LINGUIST List 14.2883

Wed Oct 22 2003

Diss: Typology/Syntax: Henadeerage: 'Topics...'

Editor for this issue: Takako Matsui <>


  1. kumara.henadeerage, Topics in Sinhala Syntax

Message 1: Topics in Sinhala Syntax

Date: Wed, 22 Oct 2003 01:41:26 +0000
From: kumara.henadeerage <>
Subject: Topics in Sinhala Syntax

Institution: Australian National University
Program: Department of Linguistics
Dissertation Status: Completed
Degree Date: 2002

Author: Kumara Henadeerage 

Dissertation Title: Topics in Sinhala Syntax

Dissertation URL:

Linguistic Field: Typology, Syntax, Semantics, Linguistic Theories,
General Linguistics 

Subject Language: Sinhala (code: SNH)

Subject Language Family: Indo-European (code: )

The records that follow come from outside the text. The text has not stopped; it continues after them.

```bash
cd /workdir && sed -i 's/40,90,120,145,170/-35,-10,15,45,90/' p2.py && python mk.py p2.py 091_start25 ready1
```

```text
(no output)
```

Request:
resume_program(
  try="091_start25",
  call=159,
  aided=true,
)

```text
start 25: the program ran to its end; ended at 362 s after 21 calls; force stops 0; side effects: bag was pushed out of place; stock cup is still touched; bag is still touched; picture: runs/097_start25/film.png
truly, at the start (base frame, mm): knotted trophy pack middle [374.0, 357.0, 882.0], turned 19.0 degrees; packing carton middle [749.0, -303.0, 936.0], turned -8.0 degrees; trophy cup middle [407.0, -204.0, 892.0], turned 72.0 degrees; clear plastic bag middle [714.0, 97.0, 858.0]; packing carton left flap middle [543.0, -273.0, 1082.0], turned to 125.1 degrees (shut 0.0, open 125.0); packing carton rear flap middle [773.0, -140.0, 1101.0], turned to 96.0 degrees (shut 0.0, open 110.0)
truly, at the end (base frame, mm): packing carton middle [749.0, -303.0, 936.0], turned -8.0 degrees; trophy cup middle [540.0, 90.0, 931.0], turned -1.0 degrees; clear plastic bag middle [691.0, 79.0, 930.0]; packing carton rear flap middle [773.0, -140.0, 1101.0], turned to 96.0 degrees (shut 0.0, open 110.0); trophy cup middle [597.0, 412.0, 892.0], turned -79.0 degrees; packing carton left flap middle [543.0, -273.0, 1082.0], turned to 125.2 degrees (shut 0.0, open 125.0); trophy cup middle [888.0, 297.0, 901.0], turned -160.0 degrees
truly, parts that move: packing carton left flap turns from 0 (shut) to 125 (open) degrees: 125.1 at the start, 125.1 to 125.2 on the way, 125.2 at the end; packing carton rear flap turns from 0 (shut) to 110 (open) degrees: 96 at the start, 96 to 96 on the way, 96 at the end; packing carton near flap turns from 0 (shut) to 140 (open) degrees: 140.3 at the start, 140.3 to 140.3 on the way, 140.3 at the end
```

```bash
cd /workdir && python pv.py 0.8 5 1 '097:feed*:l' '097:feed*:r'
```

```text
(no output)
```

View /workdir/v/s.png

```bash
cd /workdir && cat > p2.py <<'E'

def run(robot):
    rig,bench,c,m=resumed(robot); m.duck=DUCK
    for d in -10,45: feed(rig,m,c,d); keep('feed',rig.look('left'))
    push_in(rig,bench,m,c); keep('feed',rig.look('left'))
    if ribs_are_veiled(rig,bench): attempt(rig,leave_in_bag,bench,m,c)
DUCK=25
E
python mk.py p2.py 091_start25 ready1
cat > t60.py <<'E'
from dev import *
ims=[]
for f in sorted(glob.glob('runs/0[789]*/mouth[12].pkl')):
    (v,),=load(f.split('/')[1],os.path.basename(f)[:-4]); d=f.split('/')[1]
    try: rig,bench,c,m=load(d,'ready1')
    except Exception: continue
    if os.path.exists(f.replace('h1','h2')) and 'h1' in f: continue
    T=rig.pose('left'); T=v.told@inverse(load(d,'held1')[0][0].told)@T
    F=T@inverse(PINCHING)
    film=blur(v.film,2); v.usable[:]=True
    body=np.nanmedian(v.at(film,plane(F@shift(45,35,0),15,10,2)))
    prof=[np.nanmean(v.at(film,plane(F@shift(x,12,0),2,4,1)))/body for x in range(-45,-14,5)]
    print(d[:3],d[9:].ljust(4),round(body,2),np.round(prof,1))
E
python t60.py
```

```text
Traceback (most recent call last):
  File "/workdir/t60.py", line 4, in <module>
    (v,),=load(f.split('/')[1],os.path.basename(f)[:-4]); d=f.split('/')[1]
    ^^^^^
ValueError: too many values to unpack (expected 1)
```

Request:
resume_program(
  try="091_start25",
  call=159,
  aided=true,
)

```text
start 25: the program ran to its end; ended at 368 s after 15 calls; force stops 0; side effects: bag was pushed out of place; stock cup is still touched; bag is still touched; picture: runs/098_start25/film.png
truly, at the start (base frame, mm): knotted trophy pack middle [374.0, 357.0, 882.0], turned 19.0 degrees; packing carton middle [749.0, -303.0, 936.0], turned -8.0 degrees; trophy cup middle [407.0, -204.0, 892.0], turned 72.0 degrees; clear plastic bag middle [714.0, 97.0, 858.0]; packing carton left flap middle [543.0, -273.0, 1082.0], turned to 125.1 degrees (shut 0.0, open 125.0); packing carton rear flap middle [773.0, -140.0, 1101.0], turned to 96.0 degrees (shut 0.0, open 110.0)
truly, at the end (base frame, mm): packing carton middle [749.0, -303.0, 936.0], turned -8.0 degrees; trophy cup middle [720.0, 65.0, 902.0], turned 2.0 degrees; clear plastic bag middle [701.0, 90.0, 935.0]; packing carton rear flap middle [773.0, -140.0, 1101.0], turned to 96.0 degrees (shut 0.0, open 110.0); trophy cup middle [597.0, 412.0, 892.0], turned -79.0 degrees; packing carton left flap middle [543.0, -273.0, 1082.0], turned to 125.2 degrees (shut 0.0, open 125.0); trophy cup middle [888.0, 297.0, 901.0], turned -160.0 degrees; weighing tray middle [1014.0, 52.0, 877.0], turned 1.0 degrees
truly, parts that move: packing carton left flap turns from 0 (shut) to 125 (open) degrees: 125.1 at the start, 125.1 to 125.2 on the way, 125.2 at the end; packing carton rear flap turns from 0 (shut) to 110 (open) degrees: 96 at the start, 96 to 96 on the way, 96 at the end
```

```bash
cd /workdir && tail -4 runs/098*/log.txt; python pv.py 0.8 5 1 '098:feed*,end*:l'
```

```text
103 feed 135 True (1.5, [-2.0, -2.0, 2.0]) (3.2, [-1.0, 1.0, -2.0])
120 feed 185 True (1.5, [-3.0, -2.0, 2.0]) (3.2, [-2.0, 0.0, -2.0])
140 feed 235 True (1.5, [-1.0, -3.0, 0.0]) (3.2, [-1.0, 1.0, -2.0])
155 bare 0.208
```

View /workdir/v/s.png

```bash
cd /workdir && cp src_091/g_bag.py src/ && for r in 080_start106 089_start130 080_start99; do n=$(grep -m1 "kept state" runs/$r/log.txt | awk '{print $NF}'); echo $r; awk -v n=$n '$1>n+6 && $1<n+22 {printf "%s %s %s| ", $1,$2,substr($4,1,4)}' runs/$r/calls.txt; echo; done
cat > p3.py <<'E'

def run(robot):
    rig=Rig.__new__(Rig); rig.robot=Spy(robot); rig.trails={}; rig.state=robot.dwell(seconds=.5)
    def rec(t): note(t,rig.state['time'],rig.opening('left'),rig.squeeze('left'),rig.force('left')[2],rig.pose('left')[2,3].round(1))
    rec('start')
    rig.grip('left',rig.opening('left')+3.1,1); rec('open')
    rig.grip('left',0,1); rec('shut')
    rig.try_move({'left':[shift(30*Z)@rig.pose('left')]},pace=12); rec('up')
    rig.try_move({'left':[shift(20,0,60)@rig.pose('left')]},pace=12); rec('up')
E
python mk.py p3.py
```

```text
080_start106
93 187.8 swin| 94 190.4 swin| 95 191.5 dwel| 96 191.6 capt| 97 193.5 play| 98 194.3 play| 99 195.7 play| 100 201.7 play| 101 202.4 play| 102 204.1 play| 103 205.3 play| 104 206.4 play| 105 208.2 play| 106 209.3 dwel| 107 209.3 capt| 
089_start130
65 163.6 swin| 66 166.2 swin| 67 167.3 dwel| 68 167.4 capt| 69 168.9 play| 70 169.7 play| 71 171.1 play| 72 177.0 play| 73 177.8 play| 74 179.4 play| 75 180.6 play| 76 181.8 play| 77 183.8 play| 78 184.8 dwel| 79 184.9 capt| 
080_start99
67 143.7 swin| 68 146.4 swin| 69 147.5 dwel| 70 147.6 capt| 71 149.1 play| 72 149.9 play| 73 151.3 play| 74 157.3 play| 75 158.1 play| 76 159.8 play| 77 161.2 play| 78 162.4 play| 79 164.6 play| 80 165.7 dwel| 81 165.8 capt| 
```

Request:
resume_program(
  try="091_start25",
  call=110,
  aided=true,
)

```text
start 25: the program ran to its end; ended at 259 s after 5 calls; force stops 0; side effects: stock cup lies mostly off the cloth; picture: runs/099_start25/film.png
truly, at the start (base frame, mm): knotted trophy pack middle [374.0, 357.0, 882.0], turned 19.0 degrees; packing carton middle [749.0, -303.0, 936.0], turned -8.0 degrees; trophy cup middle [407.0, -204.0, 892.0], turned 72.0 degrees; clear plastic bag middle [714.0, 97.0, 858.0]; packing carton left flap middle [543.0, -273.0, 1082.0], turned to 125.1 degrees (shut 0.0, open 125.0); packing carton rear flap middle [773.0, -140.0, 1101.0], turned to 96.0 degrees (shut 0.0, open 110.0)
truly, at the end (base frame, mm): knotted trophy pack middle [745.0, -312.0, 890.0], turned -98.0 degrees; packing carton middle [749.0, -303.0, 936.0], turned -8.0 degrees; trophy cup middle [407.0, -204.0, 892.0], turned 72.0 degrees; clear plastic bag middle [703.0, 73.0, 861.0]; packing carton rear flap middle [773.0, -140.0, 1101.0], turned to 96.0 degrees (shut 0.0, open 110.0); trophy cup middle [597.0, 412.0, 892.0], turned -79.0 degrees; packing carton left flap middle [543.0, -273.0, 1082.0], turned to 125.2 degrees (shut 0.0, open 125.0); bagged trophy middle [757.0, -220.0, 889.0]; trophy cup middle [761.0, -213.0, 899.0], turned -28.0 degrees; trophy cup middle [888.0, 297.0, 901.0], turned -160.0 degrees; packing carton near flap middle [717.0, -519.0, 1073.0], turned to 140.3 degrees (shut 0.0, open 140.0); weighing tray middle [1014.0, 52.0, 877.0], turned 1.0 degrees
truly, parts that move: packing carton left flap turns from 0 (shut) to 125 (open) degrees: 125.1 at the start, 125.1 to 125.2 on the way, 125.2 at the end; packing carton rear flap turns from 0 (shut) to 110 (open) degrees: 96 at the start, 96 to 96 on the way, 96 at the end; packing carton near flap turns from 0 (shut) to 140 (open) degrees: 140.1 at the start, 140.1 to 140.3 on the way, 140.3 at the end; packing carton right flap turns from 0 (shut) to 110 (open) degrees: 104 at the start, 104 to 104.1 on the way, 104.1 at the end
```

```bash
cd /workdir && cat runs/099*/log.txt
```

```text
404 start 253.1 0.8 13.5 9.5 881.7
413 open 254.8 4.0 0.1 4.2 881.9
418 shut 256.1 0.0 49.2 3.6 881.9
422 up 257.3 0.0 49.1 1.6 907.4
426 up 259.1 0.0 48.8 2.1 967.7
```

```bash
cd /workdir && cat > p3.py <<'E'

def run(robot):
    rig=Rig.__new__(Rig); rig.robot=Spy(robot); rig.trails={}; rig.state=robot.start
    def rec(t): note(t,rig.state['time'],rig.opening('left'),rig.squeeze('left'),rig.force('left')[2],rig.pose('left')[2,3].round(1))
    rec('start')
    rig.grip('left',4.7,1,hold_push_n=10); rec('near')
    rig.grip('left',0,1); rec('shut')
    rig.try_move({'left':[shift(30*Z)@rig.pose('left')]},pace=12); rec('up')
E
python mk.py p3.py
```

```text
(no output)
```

Dissertation Director 1: Avery Andrews
Dissertation Director 2: Cindy Allen

Dissertation Abstract: 

This study is a detailed investigation of a number of issues in
colloquial Sinhala morphosyntax. These issues primarily concern
grammatical relations, argument structure, phrase structure and focus
constructions. The theoretical framework of this study is Lexical
Functional Grammar.

Chapter 1 introduces the issues to be discussed, followed by a brief
introduction of some essential aspects of colloquial Sinhala as
background for the discussion in the following chapters. In Chapter 2
we present basic concepts of the theoretical framework of Lexical
Functional Grammar.

The next three chapters mainly concern grammatical relations, argument
structure and clause structure in colloquial Sinhala. Chapter 3
examines grammatical relations. The main focus lies in establishing
the subject grammatical relation in terms of various subjecthood
diagnostics. We show that only a very small number of diagnostics are
reliable, and that the evidence for subject is weaker than assumed
previously. All the subjecthood diagnostics that were examined select
the most prominent argument in the argument structure as the subject,
i.e. 'logical subject'. However, there appear to be no processes in
the language that are sensitive to the subject in the grammatical
relations structure, i.e. 'grsubject'. Further, there is no evidence
for other grammatical relations like objects. In Chapter 4 we discuss
the agentless construction and related valency alternation
phenomena. It was previously assumed that the agentless construction,
valency alternation phenomena and the involitive construction are all
related. We argue that the agentless construction should be treated as
a different construction from the involitive construction. We also
show that the agentless construction and the involitive construction
have contrasting characteristics, and that treatment of them as
separate constructions can account for some phenomena which did not
receive an explanation previously. The valency alternation phenomena
are related to the agentless construction, therefore there is no
valency alternation in involitive constructions. It will be shown that
verbs undergoing the valency alternation can be distinguished from the
other verbs in terms of the lexical semantic properties of individual
verbs. Chapter 5 examines the structure of nonverbal sentences in
terms of a number of morphosyntactic phenomena. It was previously
argued that verbal sentences and nonverbal sentences in colloquial
Sinhala differ in terms of clause structure. However, the present
study shows evidence to the contrary.

The next two chapters deal with modelling contrastive focus and the
phrase structure of the language. Chapter 6 is a detailed analysis of
the contrastive focus (cleft) construction in various clause types in
the language, and proposes a unified syntactic treatment of
contrastive focus. Contrastive focus is in some constructions
morphologically encoded, while in others it involves both
morphological and configurational assignment of focus. The complex
interaction between focus markers and verb morphology in various focus
constructions is accounted for by general wellformedness conditions
applying to the fstructure, and the principles of Functional
Uncertainty and Morphological Blocking. In Chapter 7, we discuss the
phrase structure of the language, in particular such issues as its
nonconfigurational nature and the lack of evidence for VP. We propose
nonconfigurational S and some functional projections to account for
word order freedom under S and to explain certain morphosyntactic
phenomena, such as configurational focus assignment. Finally, Chapter
8 summarises the conclusions made in previous chapters.